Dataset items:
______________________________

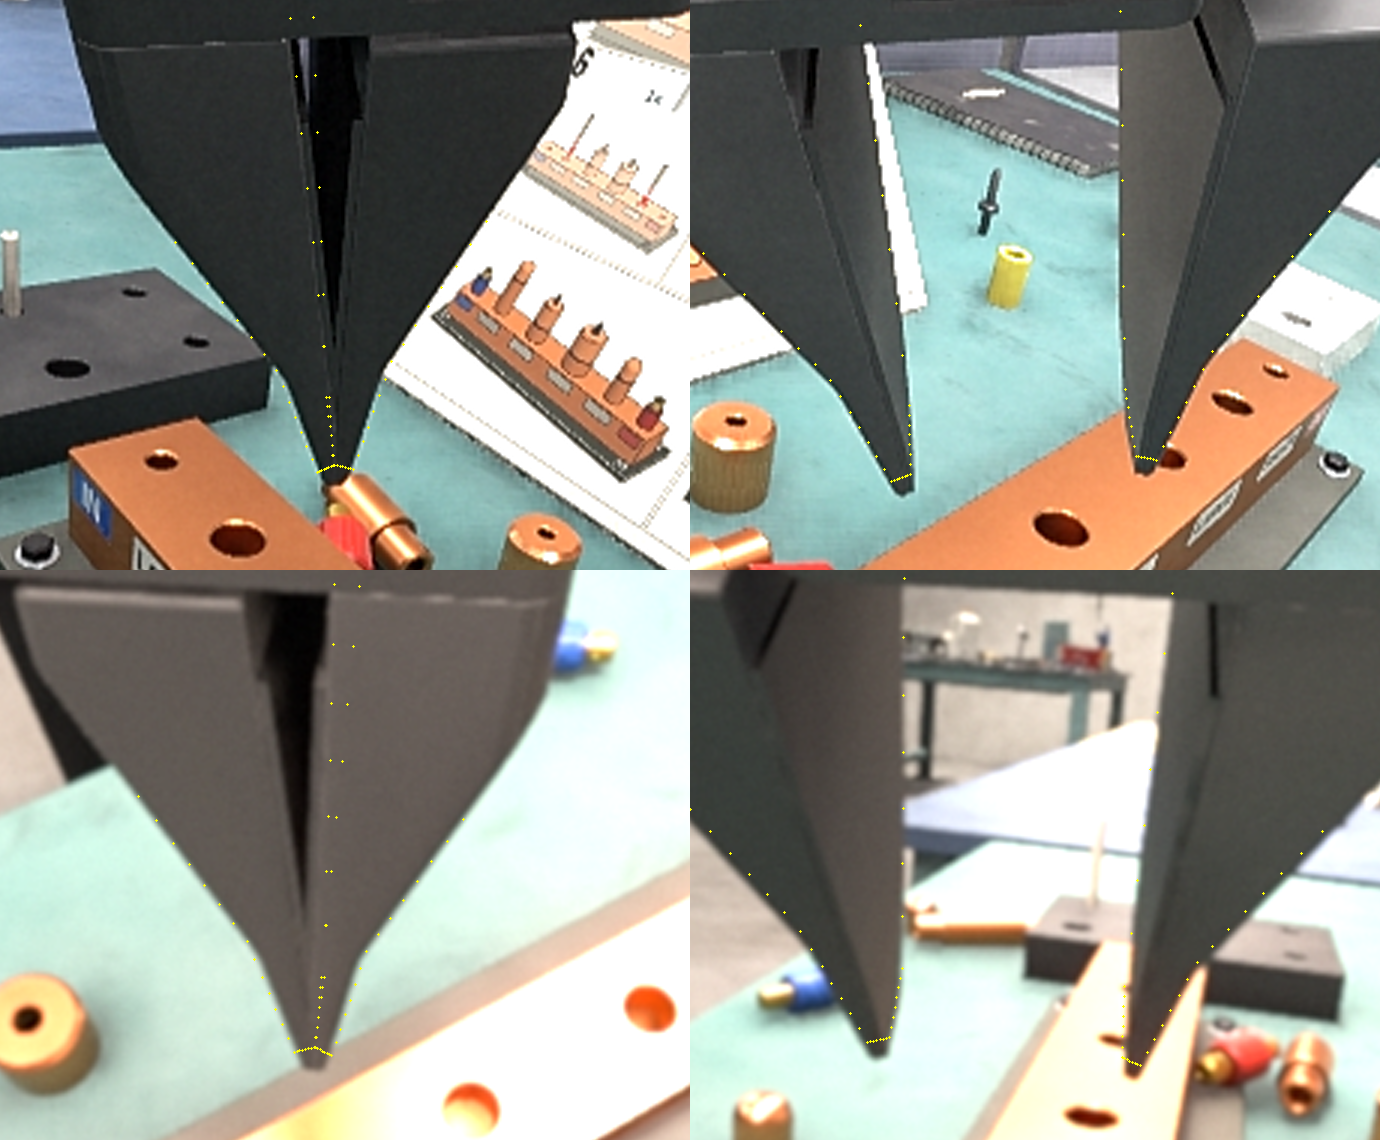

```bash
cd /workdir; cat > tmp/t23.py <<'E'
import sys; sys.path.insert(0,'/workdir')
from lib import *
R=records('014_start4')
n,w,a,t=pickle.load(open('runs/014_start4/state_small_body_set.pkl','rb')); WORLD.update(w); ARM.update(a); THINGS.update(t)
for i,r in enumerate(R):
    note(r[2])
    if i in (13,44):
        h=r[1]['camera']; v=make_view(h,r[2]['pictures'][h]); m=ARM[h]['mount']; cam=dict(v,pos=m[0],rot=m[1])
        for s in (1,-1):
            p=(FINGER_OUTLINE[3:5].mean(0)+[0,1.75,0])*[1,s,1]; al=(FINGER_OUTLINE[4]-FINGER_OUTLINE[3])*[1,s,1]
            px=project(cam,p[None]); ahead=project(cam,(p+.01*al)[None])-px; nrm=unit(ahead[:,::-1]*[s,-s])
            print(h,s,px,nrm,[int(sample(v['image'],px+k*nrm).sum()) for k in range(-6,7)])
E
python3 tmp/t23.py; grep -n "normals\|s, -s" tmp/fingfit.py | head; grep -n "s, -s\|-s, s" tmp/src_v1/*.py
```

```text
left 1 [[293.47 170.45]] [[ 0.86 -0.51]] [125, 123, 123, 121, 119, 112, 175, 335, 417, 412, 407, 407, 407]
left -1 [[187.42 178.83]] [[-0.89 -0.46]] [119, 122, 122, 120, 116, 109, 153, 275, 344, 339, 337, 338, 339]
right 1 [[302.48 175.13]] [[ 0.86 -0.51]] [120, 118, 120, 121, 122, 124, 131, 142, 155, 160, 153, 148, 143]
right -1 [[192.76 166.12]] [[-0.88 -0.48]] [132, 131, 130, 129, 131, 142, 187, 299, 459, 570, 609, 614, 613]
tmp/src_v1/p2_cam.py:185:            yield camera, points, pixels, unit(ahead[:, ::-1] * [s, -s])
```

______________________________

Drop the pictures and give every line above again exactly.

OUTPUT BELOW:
```bash
cd /workdir; cat > tmp/t23.py <<'E'
import sys; sys.path.insert(0,'/workdir')
from lib import *
R=records('014_start4')
n,w,a,t=pickle.load(open('runs/014_start4/state_small_body_set.pkl','rb')); WORLD.update(w); ARM.update(a); THINGS.update(t)
for i,r in enumerate(R):
    note(r[2])
    if i in (13,44):
        h=r[1]['camera']; v=make_view(h,r[2]['pictures'][h]); m=ARM[h]['mount']; cam=dict(v,pos=m[0],rot=m[1])
        for s in (1,-1):
            p=(FINGER_OUTLINE[3:5].mean(0)+[0,1.75,0])*[1,s,1]; al=(FINGER_OUTLINE[4]-FINGER_OUTLINE[3])*[1,s,1]
            px=project(cam,p[None]); ahead=project(cam,(p+.01*al)[None])-px; nrm=unit(ahead[:,::-1]*[s,-s])
            print(h,s,px,nrm,[int(sample(v['image'],px+k*nrm).sum()) for k in range(-6,7)])
E
python3 tmp/t23.py; grep -n "normals\|s, -s" tmp/fingfit.py | head; grep -n "s, -s\|-s, s" tmp/src_v1/*.py
```

```text
left 1 [[293.47 170.45]] [[ 0.86 -0.51]] [125, 123, 123, 121, 119, 112, 175, 335, 417, 412, 407, 407, 407]
left -1 [[187.42 178.83]] [[-0.89 -0.46]] [119, 122, 122, 120, 116, 109, 153, 275, 344, 339, 337, 338, 339]
right 1 [[302.48 175.13]] [[ 0.86 -0.51]] [120, 118, 120, 121, 122, 124, 131, 142, 155, 160, 153, 148, 143]
right -1 [[192.76 166.12]] [[-0.88 -0.48]] [132, 131, 130, 129, 131, 142, 187, 299, 459, 570, 609, 614, 613]
tmp/src_v1/p2_cam.py:185:            yield camera, points, pixels, unit(ahead[:, ::-1] * [s, -s])
```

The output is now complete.